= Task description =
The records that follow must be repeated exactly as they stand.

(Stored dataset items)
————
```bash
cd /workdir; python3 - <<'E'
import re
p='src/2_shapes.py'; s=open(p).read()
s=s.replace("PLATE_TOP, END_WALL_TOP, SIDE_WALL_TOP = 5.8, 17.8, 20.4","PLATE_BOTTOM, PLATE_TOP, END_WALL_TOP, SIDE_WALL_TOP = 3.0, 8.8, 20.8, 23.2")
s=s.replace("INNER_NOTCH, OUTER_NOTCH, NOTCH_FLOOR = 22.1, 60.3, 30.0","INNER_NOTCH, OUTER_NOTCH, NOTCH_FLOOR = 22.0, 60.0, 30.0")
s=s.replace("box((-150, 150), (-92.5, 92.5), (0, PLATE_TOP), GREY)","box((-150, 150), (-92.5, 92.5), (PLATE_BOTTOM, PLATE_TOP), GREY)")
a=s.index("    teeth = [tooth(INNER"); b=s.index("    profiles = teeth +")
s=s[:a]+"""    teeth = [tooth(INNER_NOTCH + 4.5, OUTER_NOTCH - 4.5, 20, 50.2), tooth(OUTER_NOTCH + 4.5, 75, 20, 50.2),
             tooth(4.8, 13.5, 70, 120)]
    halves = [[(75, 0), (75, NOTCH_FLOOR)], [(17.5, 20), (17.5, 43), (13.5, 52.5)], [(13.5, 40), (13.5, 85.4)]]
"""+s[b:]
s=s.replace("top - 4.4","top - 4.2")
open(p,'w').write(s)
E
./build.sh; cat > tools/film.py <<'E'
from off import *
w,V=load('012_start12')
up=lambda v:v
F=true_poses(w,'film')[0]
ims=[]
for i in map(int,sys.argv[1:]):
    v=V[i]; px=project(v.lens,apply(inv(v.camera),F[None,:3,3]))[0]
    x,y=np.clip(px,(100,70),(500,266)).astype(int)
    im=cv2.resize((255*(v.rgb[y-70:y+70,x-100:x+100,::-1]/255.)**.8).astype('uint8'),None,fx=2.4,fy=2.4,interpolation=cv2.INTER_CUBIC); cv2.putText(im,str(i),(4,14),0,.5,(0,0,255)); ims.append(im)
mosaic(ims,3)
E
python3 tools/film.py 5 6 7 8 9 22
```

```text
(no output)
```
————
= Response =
```bash
cd /workdir; python3 - <<'E'
import re
p='src/2_shapes.py'; s=open(p).read()
s=s.replace("PLATE_TOP, END_WALL_TOP, SIDE_WALL_TOP = 5.8, 17.8, 20.4","PLATE_BOTTOM, PLATE_TOP, END_WALL_TOP, SIDE_WALL_TOP = 3.0, 8.8, 20.8, 23.2")
s=s.replace("INNER_NOTCH, OUTER_NOTCH, NOTCH_FLOOR = 22.1, 60.3, 30.0","INNER_NOTCH, OUTER_NOTCH, NOTCH_FLOOR = 22.0, 60.0, 30.0")
s=s.replace("box((-150, 150), (-92.5, 92.5), (0, PLATE_TOP), GREY)","box((-150, 150), (-92.5, 92.5), (PLATE_BOTTOM, PLATE_TOP), GREY)")
a=s.index("    teeth = [tooth(INNER"); b=s.index("    profiles = teeth +")
s=s[:a]+"""    teeth = [tooth(INNER_NOTCH + 4.5, OUTER_NOTCH - 4.5, 20, 50.2), tooth(OUTER_NOTCH + 4.5, 75, 20, 50.2),
             tooth(4.8, 13.5, 70, 120)]
    halves = [[(75, 0), (75, NOTCH_FLOOR)], [(17.5, 20), (17.5, 43), (13.5, 52.5)], [(13.5, 40), (13.5, 85.4)]]
"""+s[b:]
s=s.replace("top - 4.4","top - 4.2")
open(p,'w').write(s)
E
./build.sh; cat > tools/film.py <<'E'
from off import *
w,V=load('012_start12')
up=lambda v:v
F=true_poses(w,'film')[0]
ims=[]
for i in map(int,sys.argv[1:]):
    v=V[i]; px=project(v.lens,apply(inv(v.camera),F[None,:3,3]))[0]
    x,y=np.clip(px,(100,70),(500,266)).astype(int)
    im=cv2.resize((255*(v.rgb[y-70:y+70,x-100:x+100,::-1]/255.)**.8).astype('uint8'),None,fx=2.4,fy=2.4,interpolation=cv2.INTER_CUBIC); cv2.putText(im,str(i),(4,14),0,.5,(0,0,255)); ims.append(im)
mosaic(ims,3)
E
python3 tools/film.py 5 6 7 8 9 22
```

```text
(no output)
```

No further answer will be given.